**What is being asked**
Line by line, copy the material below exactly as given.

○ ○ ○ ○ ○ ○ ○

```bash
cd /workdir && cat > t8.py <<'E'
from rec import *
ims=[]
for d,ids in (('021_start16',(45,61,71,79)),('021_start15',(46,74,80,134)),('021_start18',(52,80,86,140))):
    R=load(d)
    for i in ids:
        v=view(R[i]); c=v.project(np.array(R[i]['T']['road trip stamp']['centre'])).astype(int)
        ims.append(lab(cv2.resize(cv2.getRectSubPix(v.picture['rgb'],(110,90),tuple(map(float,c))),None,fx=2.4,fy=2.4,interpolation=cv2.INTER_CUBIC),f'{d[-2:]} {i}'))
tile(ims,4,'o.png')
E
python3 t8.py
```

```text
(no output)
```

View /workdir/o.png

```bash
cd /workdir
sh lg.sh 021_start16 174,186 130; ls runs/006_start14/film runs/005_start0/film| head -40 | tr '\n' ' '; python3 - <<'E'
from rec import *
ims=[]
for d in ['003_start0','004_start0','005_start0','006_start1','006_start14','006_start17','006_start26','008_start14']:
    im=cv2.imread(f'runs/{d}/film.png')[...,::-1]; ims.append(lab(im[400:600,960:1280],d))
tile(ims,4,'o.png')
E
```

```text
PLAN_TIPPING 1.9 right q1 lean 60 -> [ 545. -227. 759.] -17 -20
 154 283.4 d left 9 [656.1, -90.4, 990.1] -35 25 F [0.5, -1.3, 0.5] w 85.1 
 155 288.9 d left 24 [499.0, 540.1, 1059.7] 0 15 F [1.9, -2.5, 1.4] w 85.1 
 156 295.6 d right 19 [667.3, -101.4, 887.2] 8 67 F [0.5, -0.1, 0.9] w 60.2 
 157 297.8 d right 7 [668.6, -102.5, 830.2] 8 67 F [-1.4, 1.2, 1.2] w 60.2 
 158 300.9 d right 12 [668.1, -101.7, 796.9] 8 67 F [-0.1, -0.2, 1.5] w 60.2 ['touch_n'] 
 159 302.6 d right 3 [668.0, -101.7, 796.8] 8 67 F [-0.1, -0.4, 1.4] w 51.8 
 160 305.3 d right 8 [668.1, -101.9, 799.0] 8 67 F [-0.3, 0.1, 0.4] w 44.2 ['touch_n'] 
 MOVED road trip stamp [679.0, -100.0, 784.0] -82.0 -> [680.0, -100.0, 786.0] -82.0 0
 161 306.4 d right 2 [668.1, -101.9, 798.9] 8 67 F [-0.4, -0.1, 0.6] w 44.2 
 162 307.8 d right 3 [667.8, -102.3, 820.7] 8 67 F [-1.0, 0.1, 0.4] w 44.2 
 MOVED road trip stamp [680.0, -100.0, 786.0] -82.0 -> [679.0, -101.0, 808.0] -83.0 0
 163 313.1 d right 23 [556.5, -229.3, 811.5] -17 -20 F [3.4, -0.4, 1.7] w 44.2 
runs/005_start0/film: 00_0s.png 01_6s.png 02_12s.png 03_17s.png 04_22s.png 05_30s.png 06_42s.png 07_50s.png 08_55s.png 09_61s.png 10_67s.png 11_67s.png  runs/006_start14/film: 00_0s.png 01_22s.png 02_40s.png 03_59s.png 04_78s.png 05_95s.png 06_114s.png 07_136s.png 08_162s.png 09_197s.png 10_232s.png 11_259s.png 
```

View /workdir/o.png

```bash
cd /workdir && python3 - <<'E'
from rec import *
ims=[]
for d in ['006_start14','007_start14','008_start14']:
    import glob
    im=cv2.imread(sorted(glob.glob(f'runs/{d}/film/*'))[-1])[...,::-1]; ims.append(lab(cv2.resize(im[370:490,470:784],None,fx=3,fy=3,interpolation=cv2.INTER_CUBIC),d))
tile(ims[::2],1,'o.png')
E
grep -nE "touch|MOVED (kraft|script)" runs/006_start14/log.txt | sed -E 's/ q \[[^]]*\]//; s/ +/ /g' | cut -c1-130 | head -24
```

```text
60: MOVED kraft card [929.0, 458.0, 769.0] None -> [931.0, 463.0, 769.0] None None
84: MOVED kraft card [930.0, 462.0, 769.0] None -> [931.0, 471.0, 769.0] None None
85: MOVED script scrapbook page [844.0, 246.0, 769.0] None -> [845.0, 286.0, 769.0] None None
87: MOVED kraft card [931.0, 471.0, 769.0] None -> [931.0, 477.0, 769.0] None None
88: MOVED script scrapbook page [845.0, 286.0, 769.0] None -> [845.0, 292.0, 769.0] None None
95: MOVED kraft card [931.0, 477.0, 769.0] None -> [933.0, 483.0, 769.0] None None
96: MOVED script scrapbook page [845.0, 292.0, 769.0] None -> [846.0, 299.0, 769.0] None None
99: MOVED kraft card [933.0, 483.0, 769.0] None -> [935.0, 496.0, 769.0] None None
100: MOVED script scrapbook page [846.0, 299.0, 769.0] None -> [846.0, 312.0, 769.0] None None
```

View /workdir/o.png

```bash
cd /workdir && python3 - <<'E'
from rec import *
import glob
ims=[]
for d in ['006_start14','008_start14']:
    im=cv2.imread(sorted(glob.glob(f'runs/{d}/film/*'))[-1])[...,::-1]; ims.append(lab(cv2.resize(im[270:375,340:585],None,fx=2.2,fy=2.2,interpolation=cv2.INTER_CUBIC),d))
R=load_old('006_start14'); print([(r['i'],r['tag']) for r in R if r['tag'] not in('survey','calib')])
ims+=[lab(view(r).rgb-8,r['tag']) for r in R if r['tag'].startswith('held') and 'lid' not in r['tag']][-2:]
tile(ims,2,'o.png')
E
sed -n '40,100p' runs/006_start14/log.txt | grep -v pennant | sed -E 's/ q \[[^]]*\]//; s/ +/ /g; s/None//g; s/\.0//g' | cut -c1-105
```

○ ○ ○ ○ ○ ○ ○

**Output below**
```bash
cd /workdir && cat > t8.py <<'E'
from rec import *
ims=[]
for d,ids in (('021_start16',(45,61,71,79)),('021_start15',(46,74,80,134)),('021_start18',(52,80,86,140))):
    R=load(d)
    for i in ids:
        v=view(R[i]); c=v.project(np.array(R[i]['T']['road trip stamp']['centre'])).astype(int)
        ims.append(lab(cv2.resize(cv2.getRectSubPix(v.picture['rgb'],(110,90),tuple(map(float,c))),None,fx=2.4,fy=2.4,interpolation=cv2.INTER_CUBIC),f'{d[-2:]} {i}'))
tile(ims,4,'o.png')
E
python3 t8.py
```

```text
(no output)
```

View /workdir/o.png

```bash
cd /workdir
sh lg.sh 021_start16 174,186 130; ls runs/006_start14/film runs/005_start0/film| head -40 | tr '\n' ' '; python3 - <<'E'
from rec import *
ims=[]
for d in ['003_start0','004_start0','005_start0','006_start1','006_start14','006_start17','006_start26','008_start14']:
    im=cv2.imread(f'runs/{d}/film.png')[...,::-1]; ims.append(lab(im[400:600,960:1280],d))
tile(ims,4,'o.png')
E
```

```text
PLAN_TIPPING 1.9 right q1 lean 60 -> [ 545. -227. 759.] -17 -20
 154 283.4 d left 9 [656.1, -90.4, 990.1] -35 25 F [0.5, -1.3, 0.5] w 85.1 
 155 288.9 d left 24 [499.0, 540.1, 1059.7] 0 15 F [1.9, -2.5, 1.4] w 85.1 
 156 295.6 d right 19 [667.3, -101.4, 887.2] 8 67 F [0.5, -0.1, 0.9] w 60.2 
 157 297.8 d right 7 [668.6, -102.5, 830.2] 8 67 F [-1.4, 1.2, 1.2] w 60.2 
 158 300.9 d right 12 [668.1, -101.7, 796.9] 8 67 F [-0.1, -0.2, 1.5] w 60.2 ['touch_n'] 
 159 302.6 d right 3 [668.0, -101.7, 796.8] 8 67 F [-0.1, -0.4, 1.4] w 51.8 
 160 305.3 d right 8 [668.1, -101.9, 799.0] 8 67 F [-0.3, 0.1, 0.4] w 44.2 ['touch_n'] 
 MOVED road trip stamp [679.0, -100.0, 784.0] -82.0 -> [680.0, -100.0, 786.0] -82.0 0
 161 306.4 d right 2 [668.1, -101.9, 798.9] 8 67 F [-0.4, -0.1, 0.6] w 44.2 
 162 307.8 d right 3 [667.8, -102.3, 820.7] 8 67 F [-1.0, 0.1, 0.4] w 44.2 
 MOVED road trip stamp [680.0, -100.0, 786.0] -82.0 -> [679.0, -101.0, 808.0] -83.0 0
 163 313.1 d right 23 [556.5, -229.3, 811.5] -17 -20 F [3.4, -0.4, 1.7] w 44.2 
runs/005_start0/film: 00_0s.png 01_6s.png 02_12s.png 03_17s.png 04_22s.png 05_30s.png 06_42s.png 07_50s.png 08_55s.png 09_61s.png 10_67s.png 11_67s.png  runs/006_start14/film: 00_0s.png 01_22s.png 02_40s.png 03_59s.png 04_78s.png 05_95s.png 06_114s.png 07_136s.png 08_162s.png 09_197s.png 10_232s.png 11_259s.png 
```

View /workdir/o.png

```bash
cd /workdir && python3 - <<'E'
from rec import *
ims=[]
for d in ['006_start14','007_start14','008_start14']:
    import glob
    im=cv2.imread(sorted(glob.glob(f'runs/{d}/film/*'))[-1])[...,::-1]; ims.append(lab(cv2.resize(im[370:490,470:784],None,fx=3,fy=3,interpolation=cv2.INTER_CUBIC),d))
tile(ims[::2],1,'o.png')
E
grep -nE "touch|MOVED (kraft|script)" runs/006_start14/log.txt | sed -E 's/ q \[[^]]*\]//; s/ +/ /g' | cut -c1-130 | head -24
```

```text
60: MOVED kraft card [929.0, 458.0, 769.0] None -> [931.0, 463.0, 769.0] None None
84: MOVED kraft card [930.0, 462.0, 769.0] None -> [931.0, 471.0, 769.0] None None
85: MOVED script scrapbook page [844.0, 246.0, 769.0] None -> [845.0, 286.0, 769.0] None None
87: MOVED kraft card [931.0, 471.0, 769.0] None -> [931.0, 477.0, 769.0] None None
88: MOVED script scrapbook page [845.0, 286.0, 769.0] None -> [845.0, 292.0, 769.0] None None
95: MOVED kraft card [931.0, 477.0, 769.0] None -> [933.0, 483.0, 769.0] None None
96: MOVED script scrapbook page [845.0, 292.0, 769.0] None -> [846.0, 299.0, 769.0] None None
99: MOVED kraft card [933.0, 483.0, 769.0] None -> [935.0, 496.0, 769.0] None None
100: MOVED script scrapbook page [846.0, 299.0, 769.0] None -> [846.0, 312.0, 769.0] None None
```

View /workdir/o.png

```bash
cd /workdir && python3 - <<'E'
from rec import *
import glob
ims=[]
for d in ['006_start14','008_start14']:
    im=cv2.imread(sorted(glob.glob(f'runs/{d}/film/*'))[-1])[...,::-1]; ims.append(lab(cv2.resize(im[270:375,340:585],None,fx=2.2,fy=2.2,interpolation=cv2.INTER_CUBIC),d))
R=load_old('006_start14'); print([(r['i'],r['tag']) for r in R if r['tag'] not in('survey','calib')])
ims+=[lab(view(r).rgb-8,r['tag']) for r in R if r['tag'].startswith('held') and 'lid' not in r['tag']][-2:]
tile(ims,2,'o.png')
E
sed -n '40,100p' runs/006_start14/log.txt | grep -v pennant | sed -E 's/ q \[[^]]*\]//; s/ +/ /g; s/None//g; s/\.0//g' | cut -c1-105
```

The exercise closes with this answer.